The whole point of ATC is that everyone in the area is able to figure out what is going on by listening in.

What/how is making listening in on that illegal ok?


ACARS isn't ATC traffic. It's semi-private communications with airline company dispatch. Text-based ATC communications is done over a different system called CPDLC (FANS-1/A).

That said, this is no different than listening to any other unencrypted, non-cellular radio traffic. Totally legal everywhere (except a few rare exceptions, like the UK).

And as I mentioned in my other comment, in the US the ECPA specifically says you can listen to aeronautical radio traffic.


> Totally legal everywhere (except a few rare exceptions, like the UK).

And (after a cursory search) Spain, Portugal, Germany, Austria, maybe France... In other words, legal in some places, illegal in others.

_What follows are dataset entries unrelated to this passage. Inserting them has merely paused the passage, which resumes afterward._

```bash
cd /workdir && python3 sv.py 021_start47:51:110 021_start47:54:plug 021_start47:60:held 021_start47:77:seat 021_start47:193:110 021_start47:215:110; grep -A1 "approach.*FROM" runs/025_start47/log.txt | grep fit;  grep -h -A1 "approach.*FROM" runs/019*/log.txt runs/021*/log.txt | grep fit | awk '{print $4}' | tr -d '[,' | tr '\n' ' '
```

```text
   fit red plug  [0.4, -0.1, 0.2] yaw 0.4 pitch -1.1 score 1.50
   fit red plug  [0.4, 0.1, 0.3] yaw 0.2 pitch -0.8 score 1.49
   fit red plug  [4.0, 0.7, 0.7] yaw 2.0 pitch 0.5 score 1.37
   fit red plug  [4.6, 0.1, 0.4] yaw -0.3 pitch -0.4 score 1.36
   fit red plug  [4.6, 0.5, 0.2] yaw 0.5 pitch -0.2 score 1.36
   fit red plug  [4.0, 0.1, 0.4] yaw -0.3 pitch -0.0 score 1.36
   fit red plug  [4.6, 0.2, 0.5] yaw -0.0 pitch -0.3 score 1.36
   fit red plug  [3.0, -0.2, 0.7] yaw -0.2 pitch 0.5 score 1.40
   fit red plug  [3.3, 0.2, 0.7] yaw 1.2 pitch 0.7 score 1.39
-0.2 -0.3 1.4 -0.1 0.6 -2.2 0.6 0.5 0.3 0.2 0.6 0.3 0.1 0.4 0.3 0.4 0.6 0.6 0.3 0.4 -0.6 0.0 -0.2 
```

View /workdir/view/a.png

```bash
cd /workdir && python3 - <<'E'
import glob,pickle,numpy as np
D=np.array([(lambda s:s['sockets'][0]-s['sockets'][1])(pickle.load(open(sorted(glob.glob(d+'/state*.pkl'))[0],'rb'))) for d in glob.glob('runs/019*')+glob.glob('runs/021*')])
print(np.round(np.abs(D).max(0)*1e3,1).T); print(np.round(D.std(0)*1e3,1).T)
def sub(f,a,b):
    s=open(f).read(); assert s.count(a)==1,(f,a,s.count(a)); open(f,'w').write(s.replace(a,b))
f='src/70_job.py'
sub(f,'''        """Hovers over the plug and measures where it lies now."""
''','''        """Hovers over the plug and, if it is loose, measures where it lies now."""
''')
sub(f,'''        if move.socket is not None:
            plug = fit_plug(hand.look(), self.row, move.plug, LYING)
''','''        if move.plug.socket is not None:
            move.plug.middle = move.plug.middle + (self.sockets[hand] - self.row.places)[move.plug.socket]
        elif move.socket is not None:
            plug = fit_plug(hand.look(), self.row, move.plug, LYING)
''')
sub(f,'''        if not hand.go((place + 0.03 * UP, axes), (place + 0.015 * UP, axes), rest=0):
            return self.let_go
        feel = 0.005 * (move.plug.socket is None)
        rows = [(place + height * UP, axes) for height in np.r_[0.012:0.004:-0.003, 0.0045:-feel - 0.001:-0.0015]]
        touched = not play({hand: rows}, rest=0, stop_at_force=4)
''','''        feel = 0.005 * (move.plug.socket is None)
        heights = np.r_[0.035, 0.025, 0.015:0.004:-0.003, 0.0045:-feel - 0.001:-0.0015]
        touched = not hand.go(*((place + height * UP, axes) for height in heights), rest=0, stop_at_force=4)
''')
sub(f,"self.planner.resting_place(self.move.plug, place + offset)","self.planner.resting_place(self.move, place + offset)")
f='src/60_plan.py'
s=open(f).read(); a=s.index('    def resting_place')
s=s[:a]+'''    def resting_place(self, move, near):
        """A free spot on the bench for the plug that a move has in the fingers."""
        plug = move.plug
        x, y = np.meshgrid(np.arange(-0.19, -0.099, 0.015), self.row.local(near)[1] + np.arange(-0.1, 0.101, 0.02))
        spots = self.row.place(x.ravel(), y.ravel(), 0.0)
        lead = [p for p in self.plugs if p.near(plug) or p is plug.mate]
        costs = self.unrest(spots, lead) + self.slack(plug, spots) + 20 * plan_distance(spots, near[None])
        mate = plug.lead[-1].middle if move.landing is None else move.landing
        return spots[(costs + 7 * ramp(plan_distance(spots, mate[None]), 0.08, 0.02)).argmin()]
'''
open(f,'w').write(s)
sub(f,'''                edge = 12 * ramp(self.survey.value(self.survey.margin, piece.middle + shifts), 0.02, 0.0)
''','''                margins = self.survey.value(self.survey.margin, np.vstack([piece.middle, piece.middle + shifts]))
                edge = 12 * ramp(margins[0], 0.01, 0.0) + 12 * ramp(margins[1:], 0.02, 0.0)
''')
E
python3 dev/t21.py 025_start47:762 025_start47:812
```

> Text-based ATC communications is done over a different system called CPDLC (FANS-1/A)

ACARS is both an application and a (legacy) lower layer suite of protocols supporting it, but modern ACARS versions and CPDLC can use the same underlying digital channel, as far as I understand (i.e. VDL Mode 2).

As a result, many of these tracking sites can capture both, as well as presumably "legacy/analog" ACARS.


Not sure about the details, but I suspect it's more a consequence of laws on telecommunication privacy from analog days being very generic than a specific intention to make ATC listening illegal. Opt-out vs. opt-in by frequency and/or purpose, essentially.

That said, it's supposedly still being very much enforced against e.g. planespotters at airshows in some places – no idea what the point of that is.


Baffling to get downvoted for a suspicion about the origins of the status quo, as if that were an endorsement of it.